Entre os pontos centrais, o projeto prevê a criação do Conselho Estadual de Comunicação Social, com caráter consultivo, e institui o Prêmio Estadual de Jornalismo de Rondônia, voltado a reconhecer profissionais e veículos comprometidos com a informação de qualidade. Também estabelece critérios técnicos para o exercício de funções na comunicação pública e reforça a necessidade de assessorias de imprensa qualificadas nos órgãos estatais.

A iniciativa surge em um contexto nacional marcado por uma lacuna normativa. Desde a decisão do Supremo Tribunal Federal que afastou a obrigatoriedade do diploma para o exercício do jornalismo, o país passou a conviver com um modelo desregulado, cujos efeitos são particularmente severos em regiões periféricas do eixo econômico.

Em Rondônia, essa realidade se traduz em mais de uma década sem piso salarial consolidado, avanço da precarização e substituição de vínculos formais por modelos frágeis, como a pejotização. O resultado é um cenário em que muitos profissionais recebem remunerações próximas ao salário mínimo, sem garantias trabalhistas mínimas.

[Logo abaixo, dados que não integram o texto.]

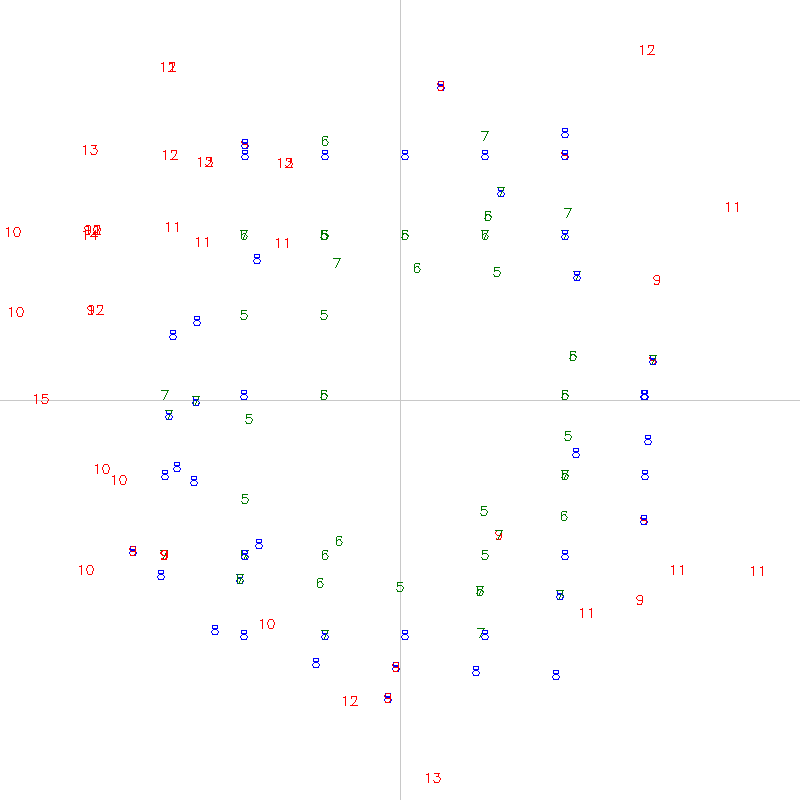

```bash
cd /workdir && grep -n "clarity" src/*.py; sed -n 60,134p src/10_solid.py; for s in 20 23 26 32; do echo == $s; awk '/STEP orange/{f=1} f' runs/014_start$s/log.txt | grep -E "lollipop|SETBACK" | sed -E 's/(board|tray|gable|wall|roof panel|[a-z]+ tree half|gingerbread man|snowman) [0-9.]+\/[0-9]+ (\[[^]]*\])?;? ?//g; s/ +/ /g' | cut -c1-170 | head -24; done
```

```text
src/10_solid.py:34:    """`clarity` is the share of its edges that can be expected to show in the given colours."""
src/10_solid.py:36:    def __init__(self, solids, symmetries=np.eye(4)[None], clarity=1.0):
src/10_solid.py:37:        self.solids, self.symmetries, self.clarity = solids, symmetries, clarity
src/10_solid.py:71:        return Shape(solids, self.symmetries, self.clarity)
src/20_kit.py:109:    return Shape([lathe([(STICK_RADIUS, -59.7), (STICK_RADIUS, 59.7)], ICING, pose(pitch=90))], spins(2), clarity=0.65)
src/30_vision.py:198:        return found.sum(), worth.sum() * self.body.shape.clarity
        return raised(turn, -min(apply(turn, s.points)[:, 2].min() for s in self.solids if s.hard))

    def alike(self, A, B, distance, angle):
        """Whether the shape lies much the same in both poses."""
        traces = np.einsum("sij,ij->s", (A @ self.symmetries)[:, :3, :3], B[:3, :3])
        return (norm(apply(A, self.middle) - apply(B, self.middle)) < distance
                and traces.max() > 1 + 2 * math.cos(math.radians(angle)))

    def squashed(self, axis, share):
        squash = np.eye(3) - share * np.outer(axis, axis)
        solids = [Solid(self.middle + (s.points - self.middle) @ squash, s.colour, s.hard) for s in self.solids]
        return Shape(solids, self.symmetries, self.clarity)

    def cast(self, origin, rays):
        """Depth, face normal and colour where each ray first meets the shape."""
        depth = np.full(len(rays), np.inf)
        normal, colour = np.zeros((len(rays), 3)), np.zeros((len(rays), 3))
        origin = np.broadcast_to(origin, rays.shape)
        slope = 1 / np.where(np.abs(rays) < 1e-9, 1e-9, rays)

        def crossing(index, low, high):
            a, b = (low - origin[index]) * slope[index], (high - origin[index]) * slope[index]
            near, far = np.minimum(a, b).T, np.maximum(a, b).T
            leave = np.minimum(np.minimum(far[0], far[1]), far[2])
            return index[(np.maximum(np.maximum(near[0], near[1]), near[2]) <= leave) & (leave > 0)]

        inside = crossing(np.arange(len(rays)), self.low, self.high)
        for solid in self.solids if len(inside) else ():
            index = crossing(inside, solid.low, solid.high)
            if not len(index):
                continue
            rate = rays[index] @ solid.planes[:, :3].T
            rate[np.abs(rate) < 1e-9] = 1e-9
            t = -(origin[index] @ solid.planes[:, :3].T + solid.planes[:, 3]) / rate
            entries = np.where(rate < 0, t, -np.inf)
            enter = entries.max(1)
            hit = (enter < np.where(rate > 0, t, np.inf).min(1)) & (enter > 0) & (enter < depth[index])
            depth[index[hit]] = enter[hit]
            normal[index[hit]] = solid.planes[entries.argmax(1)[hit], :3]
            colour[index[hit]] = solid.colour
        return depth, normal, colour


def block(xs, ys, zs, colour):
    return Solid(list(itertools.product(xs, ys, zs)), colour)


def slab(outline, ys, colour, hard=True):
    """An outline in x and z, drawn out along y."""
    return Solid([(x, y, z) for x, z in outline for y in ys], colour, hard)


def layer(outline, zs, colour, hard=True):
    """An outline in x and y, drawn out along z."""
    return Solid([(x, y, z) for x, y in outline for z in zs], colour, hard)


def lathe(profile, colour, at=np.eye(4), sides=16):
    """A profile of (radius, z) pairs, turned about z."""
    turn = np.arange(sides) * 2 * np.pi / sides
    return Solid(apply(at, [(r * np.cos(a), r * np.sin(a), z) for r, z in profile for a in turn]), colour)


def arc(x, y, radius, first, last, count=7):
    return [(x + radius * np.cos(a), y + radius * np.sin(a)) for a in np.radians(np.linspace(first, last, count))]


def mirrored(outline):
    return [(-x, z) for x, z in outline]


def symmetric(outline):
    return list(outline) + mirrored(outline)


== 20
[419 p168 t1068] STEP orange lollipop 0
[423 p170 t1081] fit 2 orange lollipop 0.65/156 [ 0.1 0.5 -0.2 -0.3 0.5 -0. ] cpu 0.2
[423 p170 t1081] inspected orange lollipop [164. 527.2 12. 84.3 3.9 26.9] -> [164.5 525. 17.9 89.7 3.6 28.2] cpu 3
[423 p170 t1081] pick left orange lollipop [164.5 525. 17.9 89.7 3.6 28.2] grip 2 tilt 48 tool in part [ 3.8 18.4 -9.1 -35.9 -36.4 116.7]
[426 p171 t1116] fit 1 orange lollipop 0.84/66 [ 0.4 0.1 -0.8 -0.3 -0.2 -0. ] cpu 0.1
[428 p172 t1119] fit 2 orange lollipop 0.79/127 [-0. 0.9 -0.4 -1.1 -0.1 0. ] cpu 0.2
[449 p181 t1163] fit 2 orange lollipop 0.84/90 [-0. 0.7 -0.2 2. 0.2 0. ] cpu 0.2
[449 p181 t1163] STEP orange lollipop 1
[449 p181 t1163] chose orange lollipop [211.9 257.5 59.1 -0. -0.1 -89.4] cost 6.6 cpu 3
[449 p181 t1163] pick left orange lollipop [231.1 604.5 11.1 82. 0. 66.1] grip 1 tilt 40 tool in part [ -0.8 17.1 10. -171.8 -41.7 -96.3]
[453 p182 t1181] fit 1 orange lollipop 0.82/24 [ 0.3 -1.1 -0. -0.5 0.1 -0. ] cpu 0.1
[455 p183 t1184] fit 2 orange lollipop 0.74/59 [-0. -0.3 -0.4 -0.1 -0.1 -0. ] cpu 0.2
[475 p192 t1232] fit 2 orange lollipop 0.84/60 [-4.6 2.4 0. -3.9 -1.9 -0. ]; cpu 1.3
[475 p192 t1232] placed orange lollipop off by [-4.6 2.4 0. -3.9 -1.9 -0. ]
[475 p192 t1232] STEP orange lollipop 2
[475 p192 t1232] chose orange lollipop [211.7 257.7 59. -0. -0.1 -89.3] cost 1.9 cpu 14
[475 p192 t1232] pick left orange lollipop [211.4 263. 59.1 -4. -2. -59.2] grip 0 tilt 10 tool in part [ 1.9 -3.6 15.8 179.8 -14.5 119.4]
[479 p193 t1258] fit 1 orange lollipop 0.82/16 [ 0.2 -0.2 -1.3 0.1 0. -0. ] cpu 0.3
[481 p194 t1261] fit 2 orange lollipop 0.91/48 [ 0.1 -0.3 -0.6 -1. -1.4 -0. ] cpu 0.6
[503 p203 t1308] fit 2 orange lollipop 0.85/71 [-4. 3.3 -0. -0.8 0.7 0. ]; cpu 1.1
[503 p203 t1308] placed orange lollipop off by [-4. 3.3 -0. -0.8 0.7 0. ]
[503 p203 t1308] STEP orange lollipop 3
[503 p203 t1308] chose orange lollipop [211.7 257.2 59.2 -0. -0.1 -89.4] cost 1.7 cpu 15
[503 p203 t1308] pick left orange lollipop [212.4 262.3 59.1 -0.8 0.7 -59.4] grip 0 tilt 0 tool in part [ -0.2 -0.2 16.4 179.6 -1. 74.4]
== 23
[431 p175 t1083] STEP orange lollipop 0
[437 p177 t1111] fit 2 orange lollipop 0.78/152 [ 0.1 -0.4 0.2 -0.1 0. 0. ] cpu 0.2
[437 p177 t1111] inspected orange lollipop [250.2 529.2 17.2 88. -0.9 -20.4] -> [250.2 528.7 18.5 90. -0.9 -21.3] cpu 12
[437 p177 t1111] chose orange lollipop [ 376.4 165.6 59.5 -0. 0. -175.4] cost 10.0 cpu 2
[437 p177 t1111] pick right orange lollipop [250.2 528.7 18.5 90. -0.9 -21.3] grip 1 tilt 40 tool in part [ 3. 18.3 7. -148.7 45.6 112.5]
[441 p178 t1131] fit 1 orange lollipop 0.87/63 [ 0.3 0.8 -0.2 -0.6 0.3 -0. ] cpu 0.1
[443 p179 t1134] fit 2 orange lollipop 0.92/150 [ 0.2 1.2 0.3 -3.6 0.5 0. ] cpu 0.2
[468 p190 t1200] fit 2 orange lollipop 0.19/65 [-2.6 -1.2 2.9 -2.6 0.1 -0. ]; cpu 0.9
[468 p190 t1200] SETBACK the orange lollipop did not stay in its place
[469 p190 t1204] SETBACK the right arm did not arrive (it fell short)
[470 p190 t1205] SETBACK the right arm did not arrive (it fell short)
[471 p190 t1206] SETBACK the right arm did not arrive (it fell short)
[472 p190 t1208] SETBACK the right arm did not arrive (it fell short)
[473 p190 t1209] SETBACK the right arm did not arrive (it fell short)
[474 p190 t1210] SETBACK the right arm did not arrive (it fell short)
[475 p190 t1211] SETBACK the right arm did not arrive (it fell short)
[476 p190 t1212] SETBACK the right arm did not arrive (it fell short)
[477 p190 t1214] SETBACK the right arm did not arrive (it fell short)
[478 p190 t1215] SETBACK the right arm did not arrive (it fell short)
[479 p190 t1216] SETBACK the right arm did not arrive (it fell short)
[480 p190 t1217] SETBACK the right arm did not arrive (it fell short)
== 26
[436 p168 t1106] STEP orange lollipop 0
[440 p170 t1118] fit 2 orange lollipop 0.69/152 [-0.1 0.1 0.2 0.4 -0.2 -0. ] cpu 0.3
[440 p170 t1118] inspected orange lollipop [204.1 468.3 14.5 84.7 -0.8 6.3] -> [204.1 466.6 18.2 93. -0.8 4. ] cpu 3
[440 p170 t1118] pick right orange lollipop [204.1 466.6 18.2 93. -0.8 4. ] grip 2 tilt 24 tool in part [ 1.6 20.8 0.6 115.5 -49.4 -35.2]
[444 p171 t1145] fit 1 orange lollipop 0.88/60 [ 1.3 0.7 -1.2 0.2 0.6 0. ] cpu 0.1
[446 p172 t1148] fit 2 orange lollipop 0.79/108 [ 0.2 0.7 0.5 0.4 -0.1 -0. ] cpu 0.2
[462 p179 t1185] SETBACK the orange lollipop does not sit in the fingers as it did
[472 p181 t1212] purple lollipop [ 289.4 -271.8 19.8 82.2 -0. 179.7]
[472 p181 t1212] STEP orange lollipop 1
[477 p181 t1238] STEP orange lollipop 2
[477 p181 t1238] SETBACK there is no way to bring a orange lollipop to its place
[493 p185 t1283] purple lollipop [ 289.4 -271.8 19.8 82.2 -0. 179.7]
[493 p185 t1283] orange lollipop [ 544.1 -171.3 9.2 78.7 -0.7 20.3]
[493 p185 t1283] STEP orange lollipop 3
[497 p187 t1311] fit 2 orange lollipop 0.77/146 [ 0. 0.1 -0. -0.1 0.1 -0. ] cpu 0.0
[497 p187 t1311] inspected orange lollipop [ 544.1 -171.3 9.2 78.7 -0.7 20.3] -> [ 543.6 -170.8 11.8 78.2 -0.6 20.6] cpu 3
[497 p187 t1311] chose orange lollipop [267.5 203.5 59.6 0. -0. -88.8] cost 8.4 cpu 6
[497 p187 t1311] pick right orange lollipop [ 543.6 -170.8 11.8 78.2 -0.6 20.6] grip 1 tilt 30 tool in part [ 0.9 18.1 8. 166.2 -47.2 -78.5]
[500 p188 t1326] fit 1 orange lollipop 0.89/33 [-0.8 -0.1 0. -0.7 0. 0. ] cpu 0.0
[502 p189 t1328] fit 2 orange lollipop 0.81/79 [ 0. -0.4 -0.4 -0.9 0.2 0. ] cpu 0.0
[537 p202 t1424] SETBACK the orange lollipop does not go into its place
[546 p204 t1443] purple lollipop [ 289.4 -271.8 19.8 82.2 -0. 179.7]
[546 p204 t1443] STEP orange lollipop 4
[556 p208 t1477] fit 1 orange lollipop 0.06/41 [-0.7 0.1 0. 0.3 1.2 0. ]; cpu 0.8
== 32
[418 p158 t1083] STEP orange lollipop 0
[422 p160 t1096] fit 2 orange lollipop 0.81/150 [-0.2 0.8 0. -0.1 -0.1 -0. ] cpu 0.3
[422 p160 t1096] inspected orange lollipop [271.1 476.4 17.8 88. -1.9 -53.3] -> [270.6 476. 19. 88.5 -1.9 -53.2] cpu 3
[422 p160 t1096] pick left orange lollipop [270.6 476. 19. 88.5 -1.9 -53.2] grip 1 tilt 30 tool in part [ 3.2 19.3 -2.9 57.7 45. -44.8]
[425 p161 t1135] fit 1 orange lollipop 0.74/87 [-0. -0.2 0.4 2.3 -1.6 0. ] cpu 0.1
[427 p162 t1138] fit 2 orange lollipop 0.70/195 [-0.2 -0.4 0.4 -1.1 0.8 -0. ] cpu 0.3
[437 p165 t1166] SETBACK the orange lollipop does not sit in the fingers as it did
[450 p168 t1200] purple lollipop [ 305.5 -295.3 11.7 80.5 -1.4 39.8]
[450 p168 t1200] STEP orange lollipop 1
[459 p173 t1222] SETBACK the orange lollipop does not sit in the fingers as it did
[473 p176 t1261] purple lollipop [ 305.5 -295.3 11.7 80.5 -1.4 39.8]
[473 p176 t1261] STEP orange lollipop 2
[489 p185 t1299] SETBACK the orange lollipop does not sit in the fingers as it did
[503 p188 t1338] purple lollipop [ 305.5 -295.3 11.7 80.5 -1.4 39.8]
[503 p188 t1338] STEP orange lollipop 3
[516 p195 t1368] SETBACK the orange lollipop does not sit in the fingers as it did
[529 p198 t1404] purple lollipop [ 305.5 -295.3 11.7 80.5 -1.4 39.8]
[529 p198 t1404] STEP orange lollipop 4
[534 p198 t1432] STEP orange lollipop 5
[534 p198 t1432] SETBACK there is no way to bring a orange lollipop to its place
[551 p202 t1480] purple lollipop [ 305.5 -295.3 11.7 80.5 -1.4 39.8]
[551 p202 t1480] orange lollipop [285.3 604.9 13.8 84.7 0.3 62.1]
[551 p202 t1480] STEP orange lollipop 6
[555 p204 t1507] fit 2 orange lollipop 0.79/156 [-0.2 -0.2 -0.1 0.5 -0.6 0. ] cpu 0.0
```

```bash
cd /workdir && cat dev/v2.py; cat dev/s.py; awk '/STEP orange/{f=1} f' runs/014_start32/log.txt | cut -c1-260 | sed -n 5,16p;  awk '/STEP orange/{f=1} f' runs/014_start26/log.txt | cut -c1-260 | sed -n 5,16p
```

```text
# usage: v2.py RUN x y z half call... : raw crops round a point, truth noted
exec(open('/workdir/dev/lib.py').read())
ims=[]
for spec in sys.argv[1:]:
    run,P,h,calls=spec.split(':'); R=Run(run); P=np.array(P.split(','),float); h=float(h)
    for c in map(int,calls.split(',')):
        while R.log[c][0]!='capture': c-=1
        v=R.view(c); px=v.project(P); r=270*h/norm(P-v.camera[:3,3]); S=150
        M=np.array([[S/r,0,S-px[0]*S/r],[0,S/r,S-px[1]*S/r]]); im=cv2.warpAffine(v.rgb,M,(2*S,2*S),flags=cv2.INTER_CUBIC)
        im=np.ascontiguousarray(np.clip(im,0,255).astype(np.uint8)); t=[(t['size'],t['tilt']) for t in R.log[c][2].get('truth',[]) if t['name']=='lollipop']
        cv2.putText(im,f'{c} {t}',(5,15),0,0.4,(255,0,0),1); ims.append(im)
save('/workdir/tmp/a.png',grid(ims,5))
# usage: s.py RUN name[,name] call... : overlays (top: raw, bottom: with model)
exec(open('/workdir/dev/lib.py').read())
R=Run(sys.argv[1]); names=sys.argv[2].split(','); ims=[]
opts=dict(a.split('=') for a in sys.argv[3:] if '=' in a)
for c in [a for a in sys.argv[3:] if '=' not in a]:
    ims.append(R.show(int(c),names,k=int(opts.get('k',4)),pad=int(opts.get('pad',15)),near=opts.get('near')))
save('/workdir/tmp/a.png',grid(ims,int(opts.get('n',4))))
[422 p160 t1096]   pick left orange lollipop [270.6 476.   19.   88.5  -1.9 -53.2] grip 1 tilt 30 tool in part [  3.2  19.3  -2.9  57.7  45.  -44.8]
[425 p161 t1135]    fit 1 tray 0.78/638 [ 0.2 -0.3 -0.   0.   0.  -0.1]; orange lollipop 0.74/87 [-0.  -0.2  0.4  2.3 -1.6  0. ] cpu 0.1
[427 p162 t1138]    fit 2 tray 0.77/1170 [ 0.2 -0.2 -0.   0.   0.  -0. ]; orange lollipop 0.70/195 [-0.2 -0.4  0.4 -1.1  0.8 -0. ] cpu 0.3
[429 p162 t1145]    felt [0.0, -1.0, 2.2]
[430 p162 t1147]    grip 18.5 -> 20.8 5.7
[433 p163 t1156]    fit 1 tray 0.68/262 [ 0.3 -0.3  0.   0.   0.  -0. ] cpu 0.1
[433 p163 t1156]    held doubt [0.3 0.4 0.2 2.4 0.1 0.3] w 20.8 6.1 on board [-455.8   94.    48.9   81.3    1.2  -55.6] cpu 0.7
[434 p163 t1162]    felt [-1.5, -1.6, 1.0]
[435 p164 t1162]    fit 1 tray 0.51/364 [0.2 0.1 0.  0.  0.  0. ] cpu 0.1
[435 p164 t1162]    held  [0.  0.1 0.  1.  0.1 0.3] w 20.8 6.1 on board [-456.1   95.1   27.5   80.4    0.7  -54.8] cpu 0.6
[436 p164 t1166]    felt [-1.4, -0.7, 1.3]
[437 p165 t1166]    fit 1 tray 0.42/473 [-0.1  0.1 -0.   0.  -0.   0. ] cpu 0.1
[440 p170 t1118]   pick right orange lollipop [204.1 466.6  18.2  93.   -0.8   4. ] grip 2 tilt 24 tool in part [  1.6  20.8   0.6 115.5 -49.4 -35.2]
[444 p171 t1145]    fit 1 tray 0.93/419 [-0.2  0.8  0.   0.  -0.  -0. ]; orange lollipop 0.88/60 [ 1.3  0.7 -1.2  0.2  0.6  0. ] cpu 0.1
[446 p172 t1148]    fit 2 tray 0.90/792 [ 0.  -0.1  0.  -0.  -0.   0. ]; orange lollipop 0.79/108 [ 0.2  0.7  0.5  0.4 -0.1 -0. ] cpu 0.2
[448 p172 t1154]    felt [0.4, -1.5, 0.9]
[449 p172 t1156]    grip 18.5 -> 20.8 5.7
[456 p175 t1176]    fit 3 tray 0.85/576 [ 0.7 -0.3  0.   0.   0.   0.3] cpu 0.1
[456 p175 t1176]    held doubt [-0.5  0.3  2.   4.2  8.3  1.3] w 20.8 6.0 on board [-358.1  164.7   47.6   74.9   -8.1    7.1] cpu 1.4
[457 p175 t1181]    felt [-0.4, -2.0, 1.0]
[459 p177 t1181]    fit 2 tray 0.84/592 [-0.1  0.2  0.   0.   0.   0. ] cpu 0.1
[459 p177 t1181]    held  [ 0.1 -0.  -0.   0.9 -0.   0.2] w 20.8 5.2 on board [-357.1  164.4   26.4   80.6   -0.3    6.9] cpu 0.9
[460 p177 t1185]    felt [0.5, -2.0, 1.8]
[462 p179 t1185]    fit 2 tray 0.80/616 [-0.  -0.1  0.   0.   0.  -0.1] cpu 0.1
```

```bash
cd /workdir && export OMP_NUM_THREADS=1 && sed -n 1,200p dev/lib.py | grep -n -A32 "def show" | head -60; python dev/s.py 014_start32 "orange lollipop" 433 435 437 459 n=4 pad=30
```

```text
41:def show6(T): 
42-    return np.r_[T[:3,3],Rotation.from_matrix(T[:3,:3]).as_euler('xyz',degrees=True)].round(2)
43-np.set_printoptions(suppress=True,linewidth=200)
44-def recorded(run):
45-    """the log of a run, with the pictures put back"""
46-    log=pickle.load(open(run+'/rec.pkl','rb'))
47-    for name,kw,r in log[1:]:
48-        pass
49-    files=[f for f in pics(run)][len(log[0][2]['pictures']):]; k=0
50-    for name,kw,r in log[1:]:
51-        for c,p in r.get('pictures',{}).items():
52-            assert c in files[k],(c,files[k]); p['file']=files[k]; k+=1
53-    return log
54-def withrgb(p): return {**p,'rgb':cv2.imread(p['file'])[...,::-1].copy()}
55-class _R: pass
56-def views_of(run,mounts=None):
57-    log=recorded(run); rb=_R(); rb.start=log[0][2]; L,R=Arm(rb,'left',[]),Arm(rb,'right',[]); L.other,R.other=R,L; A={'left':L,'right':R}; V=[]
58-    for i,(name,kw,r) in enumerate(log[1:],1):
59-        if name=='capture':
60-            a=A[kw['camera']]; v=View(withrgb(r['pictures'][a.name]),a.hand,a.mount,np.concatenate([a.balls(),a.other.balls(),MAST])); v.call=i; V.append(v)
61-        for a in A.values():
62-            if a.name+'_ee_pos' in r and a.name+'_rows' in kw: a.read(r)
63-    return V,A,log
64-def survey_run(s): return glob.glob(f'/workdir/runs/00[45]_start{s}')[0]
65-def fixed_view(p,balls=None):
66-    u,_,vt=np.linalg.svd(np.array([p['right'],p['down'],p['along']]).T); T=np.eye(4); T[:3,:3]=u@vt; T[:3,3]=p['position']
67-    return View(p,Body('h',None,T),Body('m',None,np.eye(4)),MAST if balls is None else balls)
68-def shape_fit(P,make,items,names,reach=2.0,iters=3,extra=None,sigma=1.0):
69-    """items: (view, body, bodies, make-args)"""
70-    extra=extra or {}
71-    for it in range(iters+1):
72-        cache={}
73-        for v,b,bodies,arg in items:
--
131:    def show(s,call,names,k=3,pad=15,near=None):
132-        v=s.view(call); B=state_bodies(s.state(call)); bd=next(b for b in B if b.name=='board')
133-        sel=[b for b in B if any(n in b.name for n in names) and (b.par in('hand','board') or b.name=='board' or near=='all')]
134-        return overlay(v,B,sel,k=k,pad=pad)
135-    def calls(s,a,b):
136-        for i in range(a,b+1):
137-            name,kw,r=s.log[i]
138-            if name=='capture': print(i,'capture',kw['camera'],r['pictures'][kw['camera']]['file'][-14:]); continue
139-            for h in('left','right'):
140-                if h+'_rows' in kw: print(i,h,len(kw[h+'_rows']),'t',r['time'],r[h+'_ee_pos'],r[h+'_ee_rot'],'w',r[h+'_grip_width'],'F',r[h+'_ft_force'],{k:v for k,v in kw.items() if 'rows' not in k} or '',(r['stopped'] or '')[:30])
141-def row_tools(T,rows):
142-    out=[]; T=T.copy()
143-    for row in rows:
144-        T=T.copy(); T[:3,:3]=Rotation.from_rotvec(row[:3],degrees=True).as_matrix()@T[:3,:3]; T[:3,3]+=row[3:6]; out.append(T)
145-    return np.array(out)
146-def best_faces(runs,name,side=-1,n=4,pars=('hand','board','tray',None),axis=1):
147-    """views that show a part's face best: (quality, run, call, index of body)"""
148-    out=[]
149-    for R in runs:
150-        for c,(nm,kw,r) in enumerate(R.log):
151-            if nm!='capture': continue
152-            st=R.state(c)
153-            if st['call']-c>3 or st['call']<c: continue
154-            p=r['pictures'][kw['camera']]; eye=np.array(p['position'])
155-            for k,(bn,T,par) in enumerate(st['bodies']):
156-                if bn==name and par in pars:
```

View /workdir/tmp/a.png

Diante disso, é preciso enfrentar um equívoco recorrente no debate público: a falsa oposição entre regulamentação e liberdade.

A liberdade de expressão é um direito fundamental — e inegociável. No entanto, não é absoluta. A própria Constituição estabelece limites, como a vedação ao anonimato e a responsabilização posterior por abusos. Regulamentar diretrizes profissionais não significa controlar conteúdo; significa estabelecer parâmetros de responsabilidade.

Hoje, profissões com impacto social relevante, como Engenharia, Arquitetura e Contabilidade, operam sob sistemas de regulação profissional. O jornalismo, por outro lado, permanece em uma zona difusa, dependente de mecanismos indiretos e frequentemente ineficazes para coibir abusos.

Essa fragilidade se torna ainda mais evidente na era digital. A expansão de portais, redes sociais e espaços de comentários dissolveu fronteiras entre informação, opinião e desinformação. Em contextos de vulnerabilidade social, como em áreas sensíveis de Porto Velho, a circulação irresponsável de conteúdos pode intensificar conflitos e até contribuir para episódios de violência.
Nesse cenário, a proposta apresentada na Assembleia Legislativa não é apenas pertinente — é necessária.
Ao estabelecer diretrizes para qualificação, valorizar o profissional e exigir critérios técnicos nas contratações públicas, o projeto atua em um ponto estratégico: a base da produção e da mediação da informação.
E há um aspecto fundamental que precisa ser destacado: a proposta não cria reserva de mercado, não impõe exigência de diploma e não confronta a decisão do Supremo Tribunal Federal. Seu foco está na organização institucional e na elevação de padrões.

Mais do que uma iniciativa isolada, o projeto dialoga com uma demanda histórica da categoria. Representantes do sindicato dos jornalistas em Rondônia participaram da construção da proposta, evidenciando que o texto nasce do diálogo entre poder público e profissionais da área.

Ao mesmo tempo, o debate estadual reacende uma discussão nacional mais ampla: a necessidade de um Conselho Federal de Jornalismo. Não como instrumento de controle, mas como instância de orientação ética, definição de padrões técnicos e fortalecimento da credibilidade da imprensa.

A pergunta que se impõe é simples, mas decisiva: pode uma atividade com tamanho impacto social permanecer sem um sistema estruturado de responsabilidade profissional?
Rondônia, ao que tudo indica, começa a responder.